“If I don’t like it, I don’t like it, that don’t mean that I’m hating.” – Common

I don’t even like the word. I also don’t use it in every day conversation.

My recent post, “An Open Letter to Tyler Perry,” has been quite the buzz for the past week. It has been reposted on various online publications and discussed on local radio stations (shoutout to 97.1 in Greensboro, NC for reading an excerpt on their program Sunday). Readers set the comments on fire with their agreements and disagreements with my position. Total strangers on Twitter and Facebook have hit me up with their thoughts, and my email hasn’t stopped buzzing since the day I posted the blog. In the majority of those emails both women and men have thanked me for writing the “truth” about TP’s depiction of black women. What I found interesting was the number of people who expressed that in their attempts to have this same discussion in the past, they were immediately called “haters.” People accused them, just like some commenters accused me, of hating on Tyler Perry because we disapproved of the tropes he uses in his works.

Black people, this has to stop.

It has been nearly a decade since the term hater has been frequently used by the masses. Loosely translated, we consider someone a hater if they hate seeing someone do well or doing better than them. When hater became the latest pop culture catch phrase, rappers went in the studio to lay tracks about their haters. Pastors preached from the pulpit on Sunday morning about letting God take care of your haters. And folks couldn’t wait to tell you how many haters they had. “She’s just hatin’,” your bestie would say. Then they’d rattle off a laundry list of everything people were allegedly hating on: “She’s hating because her man wants me.” “He’s hating on me because he’s broke.” According to some, everyone was a hater. And everyone had haters.

Due to our history in this country black people have had an unspoken rule that we don’t air out our dirty laundry for white folks to see or hear. Any internal issues within the black community we must air them out behind closed doors so the white folks can’t look on and pass judgment. Doing otherwise would result in major backlash and could get you accused of being a traitor to the race. But the truth is that within the black community we’ve always had public disagreements. We’re not monolithic so everyone isn’t going to be on one accord.

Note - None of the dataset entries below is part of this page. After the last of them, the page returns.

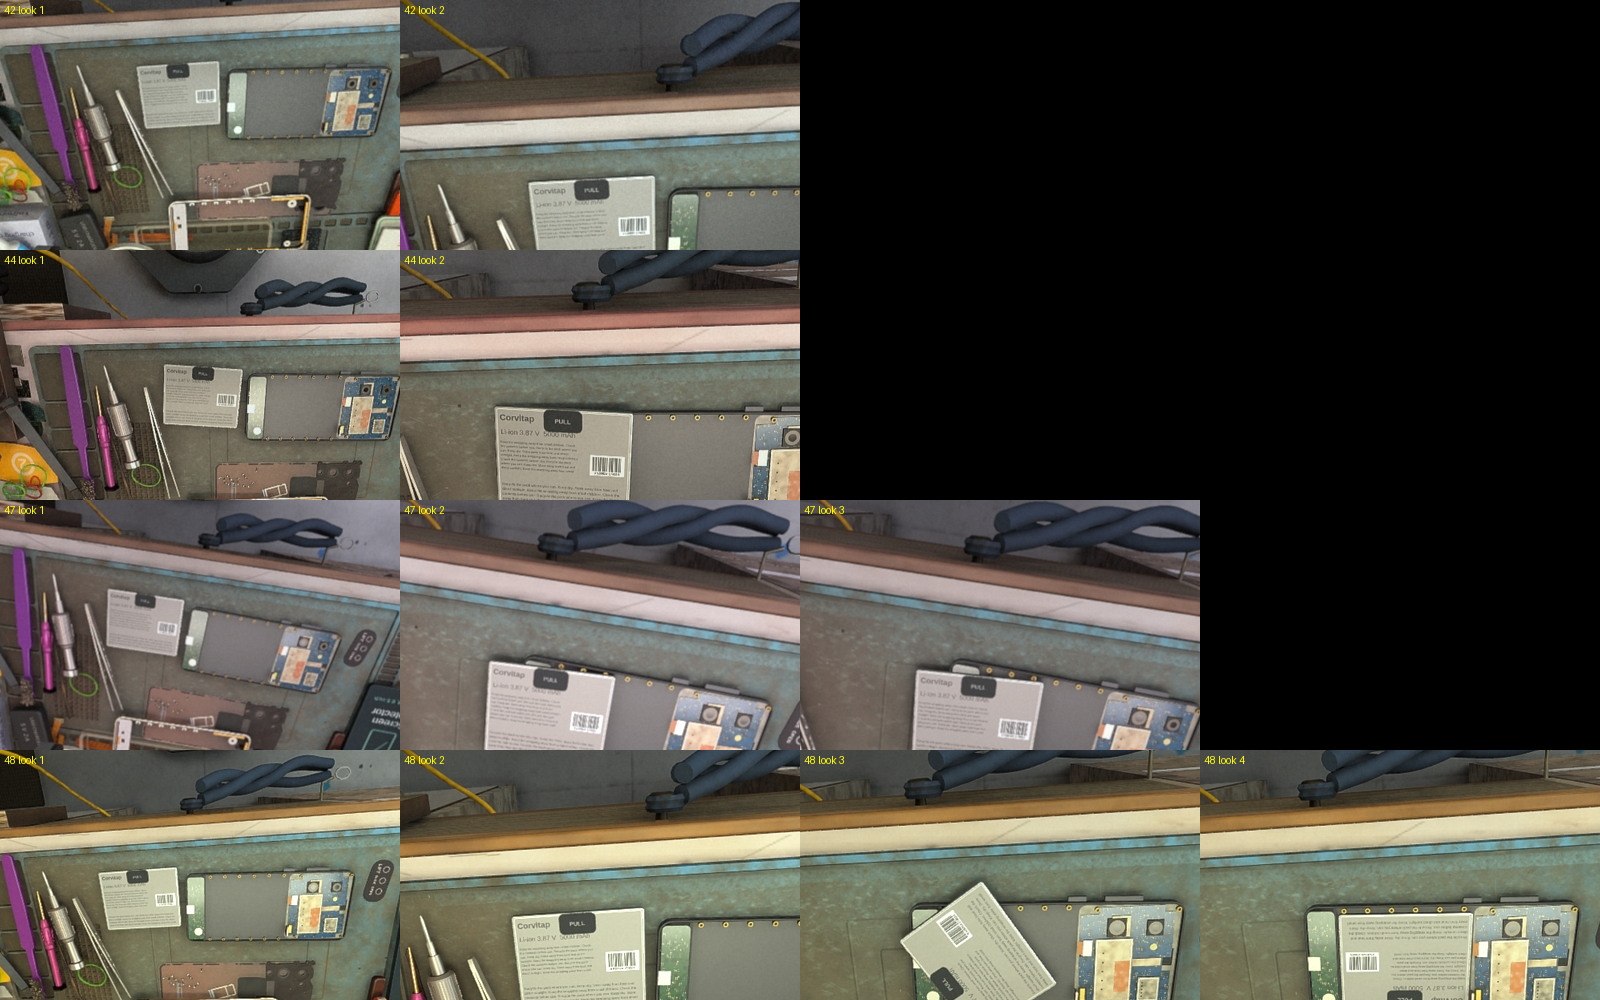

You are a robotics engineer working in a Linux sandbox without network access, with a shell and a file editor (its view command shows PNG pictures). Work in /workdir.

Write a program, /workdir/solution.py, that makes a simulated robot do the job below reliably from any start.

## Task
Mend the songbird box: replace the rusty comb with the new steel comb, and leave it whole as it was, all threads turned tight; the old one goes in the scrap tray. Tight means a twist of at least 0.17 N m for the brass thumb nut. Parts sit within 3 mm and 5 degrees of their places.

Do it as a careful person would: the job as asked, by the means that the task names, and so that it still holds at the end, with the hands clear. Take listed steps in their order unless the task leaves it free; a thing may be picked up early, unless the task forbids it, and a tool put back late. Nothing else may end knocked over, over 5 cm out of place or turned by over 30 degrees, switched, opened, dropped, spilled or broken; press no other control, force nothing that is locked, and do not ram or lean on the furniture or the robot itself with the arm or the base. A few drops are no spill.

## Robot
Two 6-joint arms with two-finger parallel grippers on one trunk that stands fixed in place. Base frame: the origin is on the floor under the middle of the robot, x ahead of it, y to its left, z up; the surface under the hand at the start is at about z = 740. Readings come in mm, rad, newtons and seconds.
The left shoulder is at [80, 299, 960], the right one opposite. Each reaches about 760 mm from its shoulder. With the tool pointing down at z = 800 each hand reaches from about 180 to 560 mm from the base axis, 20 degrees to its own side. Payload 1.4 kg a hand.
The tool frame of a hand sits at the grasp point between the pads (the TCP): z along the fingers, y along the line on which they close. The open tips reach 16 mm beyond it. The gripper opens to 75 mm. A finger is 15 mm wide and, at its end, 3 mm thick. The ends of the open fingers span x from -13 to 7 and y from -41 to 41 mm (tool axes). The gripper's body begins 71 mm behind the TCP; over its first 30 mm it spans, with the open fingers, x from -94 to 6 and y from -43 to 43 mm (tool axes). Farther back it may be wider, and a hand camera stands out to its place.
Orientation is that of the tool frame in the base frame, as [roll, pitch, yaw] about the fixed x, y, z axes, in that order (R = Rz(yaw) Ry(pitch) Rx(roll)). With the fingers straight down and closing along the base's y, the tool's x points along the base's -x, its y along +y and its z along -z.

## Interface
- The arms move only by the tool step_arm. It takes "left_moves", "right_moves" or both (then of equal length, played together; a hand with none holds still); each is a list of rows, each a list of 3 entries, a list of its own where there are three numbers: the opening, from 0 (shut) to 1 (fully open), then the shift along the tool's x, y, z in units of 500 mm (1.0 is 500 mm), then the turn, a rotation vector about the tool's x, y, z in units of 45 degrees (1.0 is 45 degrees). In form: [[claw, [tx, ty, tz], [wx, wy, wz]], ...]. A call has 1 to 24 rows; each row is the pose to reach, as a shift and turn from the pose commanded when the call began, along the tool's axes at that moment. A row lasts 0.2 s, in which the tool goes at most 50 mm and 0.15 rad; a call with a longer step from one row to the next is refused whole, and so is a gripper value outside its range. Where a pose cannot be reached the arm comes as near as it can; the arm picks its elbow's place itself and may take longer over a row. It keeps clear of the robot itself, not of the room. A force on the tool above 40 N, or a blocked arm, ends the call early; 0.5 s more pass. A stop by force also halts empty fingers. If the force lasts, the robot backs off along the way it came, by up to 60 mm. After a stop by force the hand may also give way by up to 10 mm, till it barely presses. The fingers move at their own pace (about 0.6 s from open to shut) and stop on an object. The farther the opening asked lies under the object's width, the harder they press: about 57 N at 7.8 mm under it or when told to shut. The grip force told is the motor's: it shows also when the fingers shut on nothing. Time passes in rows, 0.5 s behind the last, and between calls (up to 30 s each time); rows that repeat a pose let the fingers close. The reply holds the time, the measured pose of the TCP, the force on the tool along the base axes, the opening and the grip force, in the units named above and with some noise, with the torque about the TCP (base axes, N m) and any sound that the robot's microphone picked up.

Booker T. Washington and W.E.B. DuBois publicly disagreed. DuBois and Marcus Garvey had a major public beef. Malcolm X and Martin Luther King were heavily critical of one another’s ideologies. Despite what Alex Haley wrote in Malcolm X we learn in Dr. Manning Marable’s book that in actuality Malcolm X was never moving toward aligning his ideas with integration as inaccurate history will suggest. Langston Hughes was an extremely vocal critic of Zora Neale Hurston. Only during those times the Internet didn’t exist so one’s critique of another artist did not spread all over the world wide web. But the critiques still existed.

Clearly I don’t subscribe to the notion that blacks should not critique one another in the public sphere. Nor am I of the belief that because something is black it should automatically be supported (even though I try my hardest to support things that are black owned, black written, black produced, black art, etc., but if I don’t like it I don’t like it). We have to think beyond this philosophy that someone not being a fan of someone’s artistry means they’re hating. It’s illogical and an anti-intellectual lazy argument.

Critique and dislike of something does not equal “hating.” It really does us a disservice to continue thinking along these lines.

The other day I wrote about finishing Assata’s autobiography in two days. One of the passages that stuck with me was toward the end when she was describing joining the Black Panther Party. She went on to explain the party she fell in love with was no longer what she’d envisioned, which eventually led to her leaving the BPP. What struck me was her personal opinion of one of the major reasons she believes the BPP didn’t thrive beyond a certain point. She writes:

…That was one of the big problems in the Party. Criticism and self-criticism were not encouraged, and the little that was given often was not taken seriously. Constructive criticism and self-criticism are extremely important for any revolutionary organization. Without them, people tend to drown in their mistakes, not learn from them.

Preach Assata! Constructive criticism is necessary. We can still wish someone well while holding them accountable for what they produce for the masses. We can critique President Obama, but still vote for him in the upcoming election. We can gripe about how Al Sharpton and Jesse Jackson did not train up our generation to take their place while still giving them their due props for all they’ve done and continue to do in the black community. Or we can just plain ol’ critique folks without outlining anything good.

How one can come to the conclusion that myself or anyone else who doesn’t support what TP does as hating is beyond me. It’s the same argument I hear when I divulge that I am not a fan of Bey. Do I congratulate their success and the strides they’ve made as black people? Yes. But I don’t have to like it because the masses may. It’s not personal. True constructive criticism seldom is an attack on the actual person.

We absolutely have a right to question those things that we consume, what is constantly fed to us through the media and those things we support with our dollars. And we have the right to do so without being called haters. Just know, when you’re discussing a topic with someone who is expressing their distaste for whatever it is you’re discussing, and all you can come up with is, “You’re a hater,” well, let’s just say you lose all credibility. And people typically stop listening to you at that point.